Learning in the context of real projects

The current training course was deliberately designed with a practical focus: After a compact refresher of the basics - particularly in relation to our interfaces with the customer - we presented the updates to our internal quality management system in Confluence. The aim was to enable all team members to understand this system as an integral part of their daily project work and to use it confidently. The focus was not only on documentation routines, but also on requirements for usability engineering and mechanical product safety - such as stability, tilt resistance and robust construction. What requirements apply? What evidence do we need? How do we communicate risks and decisions transparently?

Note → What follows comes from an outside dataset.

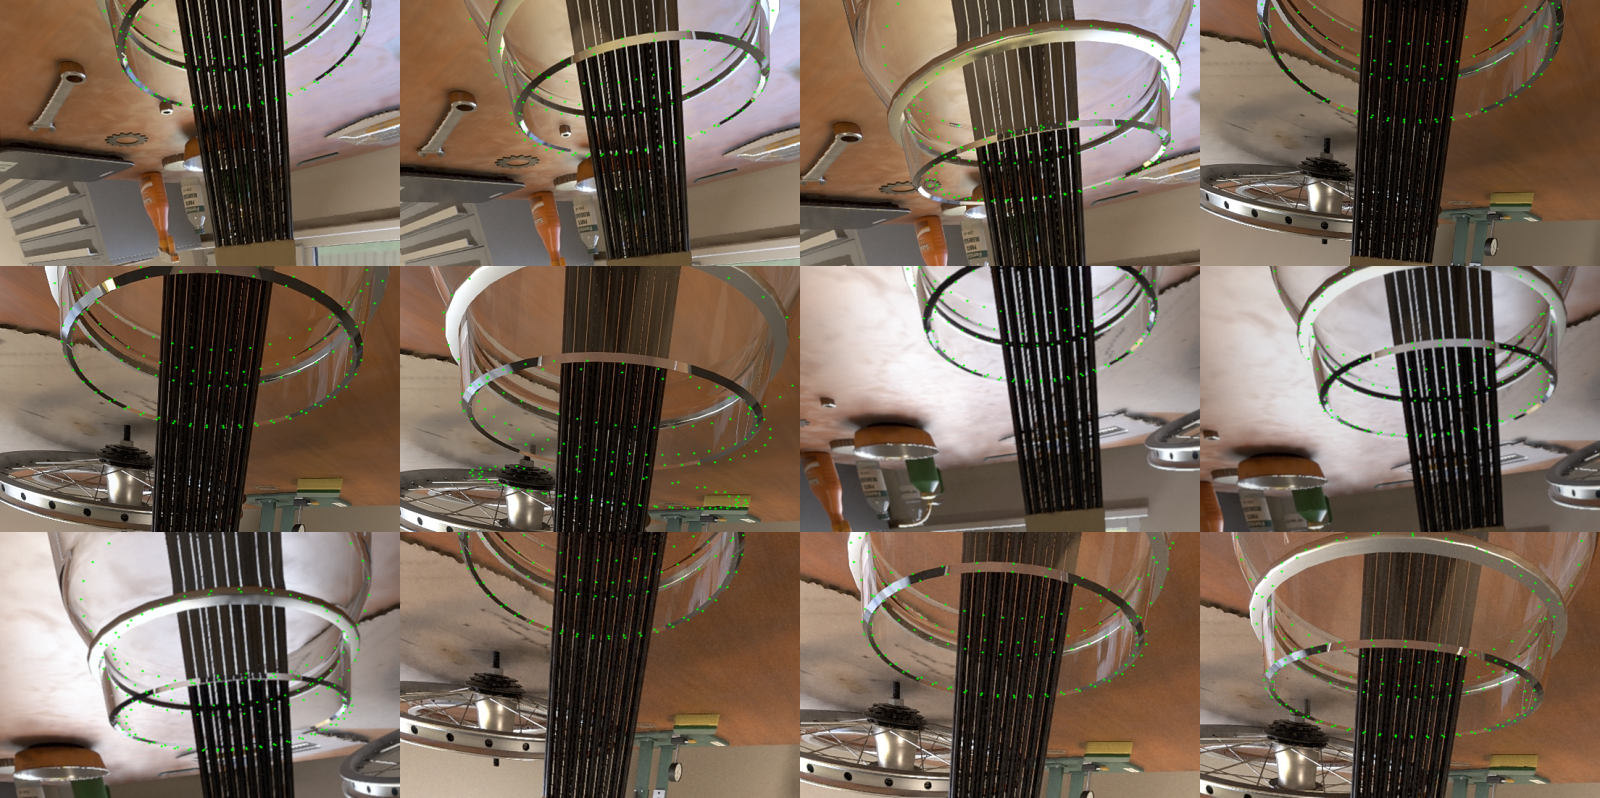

A central component was the joint reality check in the group: we analyzed a specific project from the recent past. How did it work? What decisions were made - and how would our internal QMS have supported or changed this process today? This format brought theory and practice together and created the necessary transfer.

Design is responsibility - and quality is a promise

In times of increasing regulatory complexity, the design process becomes the decisive bridge between ideas and market maturity. Our aim is to design safe, functional and inspiring products together with our customers - whether for operating theaters, intensive care units, surgeries or homecare.

The regular training of our team is a building block of this claim. They ensure that we work with a common understanding of quality across locations and disciplines. Because we believe that quality is not created through control alone - it is created through dialog, attitude and responsibility in the project.